Women carry much of the demographic cost inside the home. The Labour Force Survey found 117.4 million working-age people doing unpaid domestic and care work in 2024. Women made up 66.7 million of them. More births add cooking, cleaning, childcare and elder care hours. They cut paid work, household income and savings.

Bangladesh offers a useful regional comparison. World Bank data show that Bangladesh cut extreme poverty from 12.2 percent to 5.6 percent and moderate poverty from 37.1 percent to 18.7 percent between 2010 and 2022. Smaller families gave parents more money and time to each child. Garment jobs, girls’ schools, rural health workers, NGOs, remittances and exports then turned that room into wages.

Here it is pertinent to acknowledge that fewer births create no factory and no income-generating opportunity. But they create room for policies and plans to work.

Pakistan can still use its young population. It needs to focus on sectors that hire millions of people. World Bank president Ajay Banga has said Pakistan must create 2.5 million to 3 million jobs a year or 25 million to 30 million jobs over a decade. The sectors he identified as critical for employment included infrastructure, primary healthcare, tourism and small-scale agriculture.

That is easier said than done. The scarcity of resources at home is a push factor. Many emigrate in search of greener pastures.

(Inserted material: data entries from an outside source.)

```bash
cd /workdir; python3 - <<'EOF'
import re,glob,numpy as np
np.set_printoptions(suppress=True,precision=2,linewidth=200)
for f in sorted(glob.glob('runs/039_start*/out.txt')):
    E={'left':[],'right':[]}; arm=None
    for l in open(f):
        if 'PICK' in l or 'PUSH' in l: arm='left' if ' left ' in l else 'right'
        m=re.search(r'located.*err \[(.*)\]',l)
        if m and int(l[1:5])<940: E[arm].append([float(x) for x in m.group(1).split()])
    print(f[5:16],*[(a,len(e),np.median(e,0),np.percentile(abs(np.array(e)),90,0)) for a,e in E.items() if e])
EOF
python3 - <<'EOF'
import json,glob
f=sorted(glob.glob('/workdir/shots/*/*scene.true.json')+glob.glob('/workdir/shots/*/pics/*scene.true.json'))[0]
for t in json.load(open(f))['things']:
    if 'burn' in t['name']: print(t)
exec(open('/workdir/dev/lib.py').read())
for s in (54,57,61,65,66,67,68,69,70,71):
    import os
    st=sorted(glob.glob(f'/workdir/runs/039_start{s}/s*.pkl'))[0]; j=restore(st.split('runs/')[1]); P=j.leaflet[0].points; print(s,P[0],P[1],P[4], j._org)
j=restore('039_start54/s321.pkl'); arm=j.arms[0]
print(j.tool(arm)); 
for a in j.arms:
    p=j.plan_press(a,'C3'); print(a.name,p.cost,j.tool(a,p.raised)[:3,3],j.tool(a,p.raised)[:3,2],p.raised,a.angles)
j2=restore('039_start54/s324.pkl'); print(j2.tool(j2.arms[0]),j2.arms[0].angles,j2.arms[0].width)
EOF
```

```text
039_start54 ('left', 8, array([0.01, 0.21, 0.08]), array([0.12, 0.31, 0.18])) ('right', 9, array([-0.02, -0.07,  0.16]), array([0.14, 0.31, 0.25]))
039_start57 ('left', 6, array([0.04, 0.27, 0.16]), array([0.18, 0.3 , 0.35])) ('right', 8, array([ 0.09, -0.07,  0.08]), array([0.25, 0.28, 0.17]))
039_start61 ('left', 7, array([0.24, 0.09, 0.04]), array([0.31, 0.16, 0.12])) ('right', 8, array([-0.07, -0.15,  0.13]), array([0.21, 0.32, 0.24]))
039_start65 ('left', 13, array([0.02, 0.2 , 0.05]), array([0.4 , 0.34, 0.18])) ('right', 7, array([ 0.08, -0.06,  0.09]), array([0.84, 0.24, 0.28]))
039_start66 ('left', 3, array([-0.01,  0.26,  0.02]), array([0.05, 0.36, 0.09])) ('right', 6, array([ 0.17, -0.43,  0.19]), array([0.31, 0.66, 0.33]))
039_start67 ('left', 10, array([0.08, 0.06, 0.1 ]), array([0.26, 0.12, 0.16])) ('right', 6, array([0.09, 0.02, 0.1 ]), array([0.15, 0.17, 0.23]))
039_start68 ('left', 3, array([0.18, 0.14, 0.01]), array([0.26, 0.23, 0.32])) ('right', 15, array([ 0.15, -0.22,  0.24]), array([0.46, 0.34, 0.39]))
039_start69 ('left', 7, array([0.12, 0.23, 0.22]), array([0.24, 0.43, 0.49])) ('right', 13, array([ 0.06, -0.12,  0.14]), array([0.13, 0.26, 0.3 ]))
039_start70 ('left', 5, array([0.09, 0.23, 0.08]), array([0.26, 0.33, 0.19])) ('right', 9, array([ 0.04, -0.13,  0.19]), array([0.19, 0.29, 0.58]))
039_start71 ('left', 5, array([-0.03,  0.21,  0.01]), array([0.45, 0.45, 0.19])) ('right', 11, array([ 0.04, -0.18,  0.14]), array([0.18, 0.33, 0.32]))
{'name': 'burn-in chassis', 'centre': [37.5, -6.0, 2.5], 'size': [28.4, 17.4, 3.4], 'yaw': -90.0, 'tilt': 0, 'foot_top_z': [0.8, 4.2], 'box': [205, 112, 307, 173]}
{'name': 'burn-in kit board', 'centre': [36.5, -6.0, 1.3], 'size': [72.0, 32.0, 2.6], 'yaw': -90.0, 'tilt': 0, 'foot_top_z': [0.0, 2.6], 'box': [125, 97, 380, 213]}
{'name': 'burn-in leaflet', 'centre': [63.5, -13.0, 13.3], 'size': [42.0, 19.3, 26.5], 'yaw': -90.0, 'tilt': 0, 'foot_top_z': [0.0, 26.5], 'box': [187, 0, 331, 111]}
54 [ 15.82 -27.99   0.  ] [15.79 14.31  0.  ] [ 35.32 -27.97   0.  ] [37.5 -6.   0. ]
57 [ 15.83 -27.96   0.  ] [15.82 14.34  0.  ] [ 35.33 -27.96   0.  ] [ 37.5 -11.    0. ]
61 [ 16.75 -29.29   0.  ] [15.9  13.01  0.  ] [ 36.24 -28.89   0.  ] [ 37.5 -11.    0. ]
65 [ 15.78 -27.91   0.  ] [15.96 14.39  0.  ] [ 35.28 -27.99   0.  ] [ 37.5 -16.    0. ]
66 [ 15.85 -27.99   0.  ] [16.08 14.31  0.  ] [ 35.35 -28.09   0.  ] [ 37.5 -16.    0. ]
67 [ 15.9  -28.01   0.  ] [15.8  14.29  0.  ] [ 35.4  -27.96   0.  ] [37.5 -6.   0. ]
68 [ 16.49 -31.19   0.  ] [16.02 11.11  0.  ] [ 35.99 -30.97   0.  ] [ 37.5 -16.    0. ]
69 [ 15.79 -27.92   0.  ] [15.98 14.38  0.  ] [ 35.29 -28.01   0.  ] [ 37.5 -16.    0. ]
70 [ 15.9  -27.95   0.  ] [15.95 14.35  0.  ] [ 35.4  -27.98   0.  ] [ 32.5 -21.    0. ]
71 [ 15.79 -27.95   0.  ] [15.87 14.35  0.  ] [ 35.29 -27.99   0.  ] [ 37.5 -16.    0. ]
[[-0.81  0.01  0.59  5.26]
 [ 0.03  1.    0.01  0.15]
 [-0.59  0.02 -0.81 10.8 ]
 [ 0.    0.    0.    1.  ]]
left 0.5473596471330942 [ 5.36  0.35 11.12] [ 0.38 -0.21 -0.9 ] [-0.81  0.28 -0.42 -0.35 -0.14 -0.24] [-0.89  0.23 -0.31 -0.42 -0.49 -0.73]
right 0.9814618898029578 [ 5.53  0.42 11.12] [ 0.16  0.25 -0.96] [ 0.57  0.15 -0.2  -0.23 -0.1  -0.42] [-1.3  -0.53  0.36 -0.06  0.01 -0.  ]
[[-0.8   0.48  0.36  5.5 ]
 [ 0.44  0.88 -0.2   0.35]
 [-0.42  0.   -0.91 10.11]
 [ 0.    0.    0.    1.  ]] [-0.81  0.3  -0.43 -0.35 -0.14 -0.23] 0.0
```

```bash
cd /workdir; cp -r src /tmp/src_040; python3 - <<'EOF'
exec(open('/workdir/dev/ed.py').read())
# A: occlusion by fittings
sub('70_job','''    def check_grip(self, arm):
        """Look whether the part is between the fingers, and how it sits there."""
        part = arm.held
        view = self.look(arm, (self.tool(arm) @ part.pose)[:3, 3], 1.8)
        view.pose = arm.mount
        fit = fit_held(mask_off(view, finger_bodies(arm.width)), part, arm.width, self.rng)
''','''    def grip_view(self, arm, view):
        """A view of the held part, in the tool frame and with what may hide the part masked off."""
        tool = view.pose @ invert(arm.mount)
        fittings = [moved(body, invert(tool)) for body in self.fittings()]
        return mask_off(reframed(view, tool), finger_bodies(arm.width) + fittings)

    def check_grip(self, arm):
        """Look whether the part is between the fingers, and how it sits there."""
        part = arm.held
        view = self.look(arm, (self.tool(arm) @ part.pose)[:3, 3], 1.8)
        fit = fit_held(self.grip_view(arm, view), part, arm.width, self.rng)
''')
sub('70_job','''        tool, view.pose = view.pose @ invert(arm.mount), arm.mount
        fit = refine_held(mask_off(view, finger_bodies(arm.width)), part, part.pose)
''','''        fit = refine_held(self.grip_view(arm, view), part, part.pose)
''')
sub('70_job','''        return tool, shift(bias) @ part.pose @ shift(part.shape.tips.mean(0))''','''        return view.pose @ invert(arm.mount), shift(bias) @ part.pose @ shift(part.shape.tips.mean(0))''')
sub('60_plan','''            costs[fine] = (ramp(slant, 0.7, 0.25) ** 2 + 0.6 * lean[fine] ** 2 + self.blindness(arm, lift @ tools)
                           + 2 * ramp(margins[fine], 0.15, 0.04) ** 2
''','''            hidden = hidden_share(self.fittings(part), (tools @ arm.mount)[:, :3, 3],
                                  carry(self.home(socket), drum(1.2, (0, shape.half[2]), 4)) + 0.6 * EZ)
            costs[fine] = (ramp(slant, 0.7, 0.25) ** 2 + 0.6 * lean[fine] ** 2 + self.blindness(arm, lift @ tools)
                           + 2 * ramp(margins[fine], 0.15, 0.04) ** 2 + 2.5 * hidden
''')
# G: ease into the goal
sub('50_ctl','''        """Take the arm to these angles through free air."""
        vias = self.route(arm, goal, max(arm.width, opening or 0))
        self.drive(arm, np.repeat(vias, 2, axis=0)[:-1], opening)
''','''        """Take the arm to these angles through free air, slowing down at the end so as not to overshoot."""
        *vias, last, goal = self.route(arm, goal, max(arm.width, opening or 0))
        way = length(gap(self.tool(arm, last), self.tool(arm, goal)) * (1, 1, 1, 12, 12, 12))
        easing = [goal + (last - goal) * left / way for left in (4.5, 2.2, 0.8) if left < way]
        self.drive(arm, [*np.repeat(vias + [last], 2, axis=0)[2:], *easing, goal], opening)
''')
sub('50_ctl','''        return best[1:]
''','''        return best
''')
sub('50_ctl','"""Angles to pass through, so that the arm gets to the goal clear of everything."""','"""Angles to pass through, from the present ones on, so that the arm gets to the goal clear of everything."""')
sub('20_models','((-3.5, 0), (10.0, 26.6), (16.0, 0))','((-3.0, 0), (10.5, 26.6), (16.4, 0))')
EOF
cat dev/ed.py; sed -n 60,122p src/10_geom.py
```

Migration can add income when workers leave with skills and rights. Pakistan registered 762,499 workers for overseas employment in 2025. NAVTTC, provinces and recruiters should train nurses, electricians, welders, drivers, caregivers, hotel staff and solar technicians for named labour markets. They should also build a cadre of digitally literate service workers for remote accounts, coding support, design, marketing, logistics and repair platforms. A worker who leaves with a certificate and enforceable contract raises family income.

The Council of Common Interests should approve a ten-year population and productivity compact before the next NFC Award. The compact should link part of federal transfers to verified gains in the poorest districts: fewer reproductive health gaps; more girls in secondary school; more children screened for stunting; and more young people placed in certified apprenticeships. Provinces should publish their performance by tehsil every year. Independent impact assessment agencies should verify results using district-level data and use the data to identify how to balance population growth and income growth.

Until such a balance is achieved, families should choose fewer births.